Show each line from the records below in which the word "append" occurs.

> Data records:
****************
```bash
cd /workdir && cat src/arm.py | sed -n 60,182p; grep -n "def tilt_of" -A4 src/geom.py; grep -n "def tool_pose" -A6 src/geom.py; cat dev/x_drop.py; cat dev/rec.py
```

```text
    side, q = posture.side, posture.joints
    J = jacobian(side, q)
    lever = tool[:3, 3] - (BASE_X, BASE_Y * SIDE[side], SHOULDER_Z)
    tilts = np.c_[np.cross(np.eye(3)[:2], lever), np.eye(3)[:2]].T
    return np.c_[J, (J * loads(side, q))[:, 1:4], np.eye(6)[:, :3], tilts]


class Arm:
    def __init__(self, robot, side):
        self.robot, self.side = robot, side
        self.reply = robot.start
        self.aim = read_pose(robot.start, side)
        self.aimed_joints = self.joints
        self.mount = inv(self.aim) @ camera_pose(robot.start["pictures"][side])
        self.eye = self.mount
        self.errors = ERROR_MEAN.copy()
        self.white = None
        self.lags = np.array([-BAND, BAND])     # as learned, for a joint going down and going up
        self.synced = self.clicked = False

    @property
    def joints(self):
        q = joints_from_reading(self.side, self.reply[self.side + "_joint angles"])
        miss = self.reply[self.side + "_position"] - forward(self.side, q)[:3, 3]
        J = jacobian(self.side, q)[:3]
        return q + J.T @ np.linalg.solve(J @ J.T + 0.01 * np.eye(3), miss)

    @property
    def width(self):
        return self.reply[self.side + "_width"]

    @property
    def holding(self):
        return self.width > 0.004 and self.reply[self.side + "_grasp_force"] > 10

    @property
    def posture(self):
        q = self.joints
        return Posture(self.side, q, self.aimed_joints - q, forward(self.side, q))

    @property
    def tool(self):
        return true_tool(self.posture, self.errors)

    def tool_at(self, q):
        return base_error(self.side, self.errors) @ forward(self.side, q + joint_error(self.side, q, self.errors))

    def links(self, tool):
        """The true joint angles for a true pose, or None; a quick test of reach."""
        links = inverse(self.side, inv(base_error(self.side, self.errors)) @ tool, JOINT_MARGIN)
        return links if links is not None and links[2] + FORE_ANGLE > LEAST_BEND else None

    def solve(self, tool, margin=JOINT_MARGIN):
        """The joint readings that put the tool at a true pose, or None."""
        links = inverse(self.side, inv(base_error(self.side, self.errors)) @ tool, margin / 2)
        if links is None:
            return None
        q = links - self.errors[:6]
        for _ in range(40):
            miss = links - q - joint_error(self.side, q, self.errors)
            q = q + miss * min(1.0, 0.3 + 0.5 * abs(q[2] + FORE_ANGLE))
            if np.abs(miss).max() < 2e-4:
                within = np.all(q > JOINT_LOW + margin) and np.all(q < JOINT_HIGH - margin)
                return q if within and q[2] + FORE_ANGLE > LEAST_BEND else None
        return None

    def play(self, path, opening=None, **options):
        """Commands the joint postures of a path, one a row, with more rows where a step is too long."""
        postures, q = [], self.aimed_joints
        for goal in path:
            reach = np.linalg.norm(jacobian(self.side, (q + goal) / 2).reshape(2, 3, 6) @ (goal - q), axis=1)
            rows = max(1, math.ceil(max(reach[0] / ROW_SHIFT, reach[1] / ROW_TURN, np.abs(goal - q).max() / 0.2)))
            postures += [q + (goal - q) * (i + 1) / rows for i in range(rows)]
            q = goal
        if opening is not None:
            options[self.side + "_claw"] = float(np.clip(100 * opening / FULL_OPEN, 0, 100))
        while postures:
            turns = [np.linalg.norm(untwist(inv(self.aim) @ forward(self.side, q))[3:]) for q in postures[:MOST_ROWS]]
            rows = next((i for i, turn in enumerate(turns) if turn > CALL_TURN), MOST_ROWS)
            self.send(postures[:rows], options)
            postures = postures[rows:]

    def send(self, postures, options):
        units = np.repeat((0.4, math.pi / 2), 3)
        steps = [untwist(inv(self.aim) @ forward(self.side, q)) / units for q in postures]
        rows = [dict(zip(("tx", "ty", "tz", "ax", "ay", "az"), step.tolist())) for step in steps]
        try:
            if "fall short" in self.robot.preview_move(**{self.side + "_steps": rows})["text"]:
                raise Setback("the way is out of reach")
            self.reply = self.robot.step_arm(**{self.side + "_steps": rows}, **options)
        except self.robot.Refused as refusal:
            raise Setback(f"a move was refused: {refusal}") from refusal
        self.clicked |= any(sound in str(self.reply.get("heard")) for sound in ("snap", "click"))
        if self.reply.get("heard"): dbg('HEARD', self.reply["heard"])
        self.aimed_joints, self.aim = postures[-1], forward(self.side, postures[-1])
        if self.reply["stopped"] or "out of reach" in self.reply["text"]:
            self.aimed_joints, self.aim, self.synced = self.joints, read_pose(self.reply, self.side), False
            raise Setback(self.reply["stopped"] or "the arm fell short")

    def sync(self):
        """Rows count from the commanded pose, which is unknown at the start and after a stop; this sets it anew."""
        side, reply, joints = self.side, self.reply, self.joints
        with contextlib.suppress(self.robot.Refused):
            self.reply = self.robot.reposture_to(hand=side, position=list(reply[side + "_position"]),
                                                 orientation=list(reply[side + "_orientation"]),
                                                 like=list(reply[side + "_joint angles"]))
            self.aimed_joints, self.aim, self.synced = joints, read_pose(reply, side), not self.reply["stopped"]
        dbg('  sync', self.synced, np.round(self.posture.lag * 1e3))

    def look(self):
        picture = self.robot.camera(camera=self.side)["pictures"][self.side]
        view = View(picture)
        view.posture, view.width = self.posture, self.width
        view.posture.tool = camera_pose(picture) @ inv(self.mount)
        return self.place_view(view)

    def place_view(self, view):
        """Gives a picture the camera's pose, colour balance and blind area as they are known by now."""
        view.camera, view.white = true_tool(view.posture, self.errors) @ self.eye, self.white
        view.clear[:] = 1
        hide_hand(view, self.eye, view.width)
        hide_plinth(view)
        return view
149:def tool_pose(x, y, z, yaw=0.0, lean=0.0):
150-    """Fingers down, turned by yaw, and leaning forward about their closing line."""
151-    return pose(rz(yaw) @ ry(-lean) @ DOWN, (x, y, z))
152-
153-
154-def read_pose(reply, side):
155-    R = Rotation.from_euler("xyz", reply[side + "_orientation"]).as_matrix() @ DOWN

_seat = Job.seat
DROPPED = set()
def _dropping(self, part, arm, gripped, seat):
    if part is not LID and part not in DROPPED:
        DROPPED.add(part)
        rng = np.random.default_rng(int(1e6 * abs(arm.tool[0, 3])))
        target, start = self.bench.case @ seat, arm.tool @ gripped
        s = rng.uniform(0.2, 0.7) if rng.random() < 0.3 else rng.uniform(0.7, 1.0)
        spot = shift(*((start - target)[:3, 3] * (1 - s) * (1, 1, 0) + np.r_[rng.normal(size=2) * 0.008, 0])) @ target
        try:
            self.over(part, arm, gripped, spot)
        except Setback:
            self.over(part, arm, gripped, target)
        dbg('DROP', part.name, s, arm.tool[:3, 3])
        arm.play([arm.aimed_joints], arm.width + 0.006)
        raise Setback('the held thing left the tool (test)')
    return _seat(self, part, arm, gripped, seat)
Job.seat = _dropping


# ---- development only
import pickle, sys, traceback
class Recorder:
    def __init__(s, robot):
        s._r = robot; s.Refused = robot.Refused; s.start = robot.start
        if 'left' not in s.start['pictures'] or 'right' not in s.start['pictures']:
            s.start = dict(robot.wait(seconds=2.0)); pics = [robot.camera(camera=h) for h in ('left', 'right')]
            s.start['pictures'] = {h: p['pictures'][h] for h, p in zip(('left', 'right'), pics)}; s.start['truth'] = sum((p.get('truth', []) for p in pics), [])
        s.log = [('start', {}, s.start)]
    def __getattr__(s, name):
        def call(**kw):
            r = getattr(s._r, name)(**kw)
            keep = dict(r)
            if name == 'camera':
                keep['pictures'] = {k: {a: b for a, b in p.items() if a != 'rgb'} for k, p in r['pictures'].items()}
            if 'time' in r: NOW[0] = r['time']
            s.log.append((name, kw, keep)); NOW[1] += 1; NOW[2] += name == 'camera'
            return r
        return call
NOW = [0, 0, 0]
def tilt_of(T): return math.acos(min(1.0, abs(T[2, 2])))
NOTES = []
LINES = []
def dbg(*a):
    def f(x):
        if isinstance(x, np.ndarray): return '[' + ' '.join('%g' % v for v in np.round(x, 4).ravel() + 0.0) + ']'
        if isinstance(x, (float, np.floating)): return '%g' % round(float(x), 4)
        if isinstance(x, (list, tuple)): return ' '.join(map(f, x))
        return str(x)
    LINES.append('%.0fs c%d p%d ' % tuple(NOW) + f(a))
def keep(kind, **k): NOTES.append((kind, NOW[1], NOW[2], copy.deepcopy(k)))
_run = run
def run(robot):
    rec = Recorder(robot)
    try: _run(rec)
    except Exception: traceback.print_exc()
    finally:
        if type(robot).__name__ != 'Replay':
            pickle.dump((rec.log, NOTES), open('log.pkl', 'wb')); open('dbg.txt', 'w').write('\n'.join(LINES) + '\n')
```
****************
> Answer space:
            s.log.append((name, kw, keep)); NOW[1] += 1; NOW[2] += name == 'camera'
    LINES.append('%.0fs c%d p%d ' % tuple(NOW) + f(a))
def keep(kind, **k): NOTES.append((kind, NOW[1], NOW[2], copy.deepcopy(k)))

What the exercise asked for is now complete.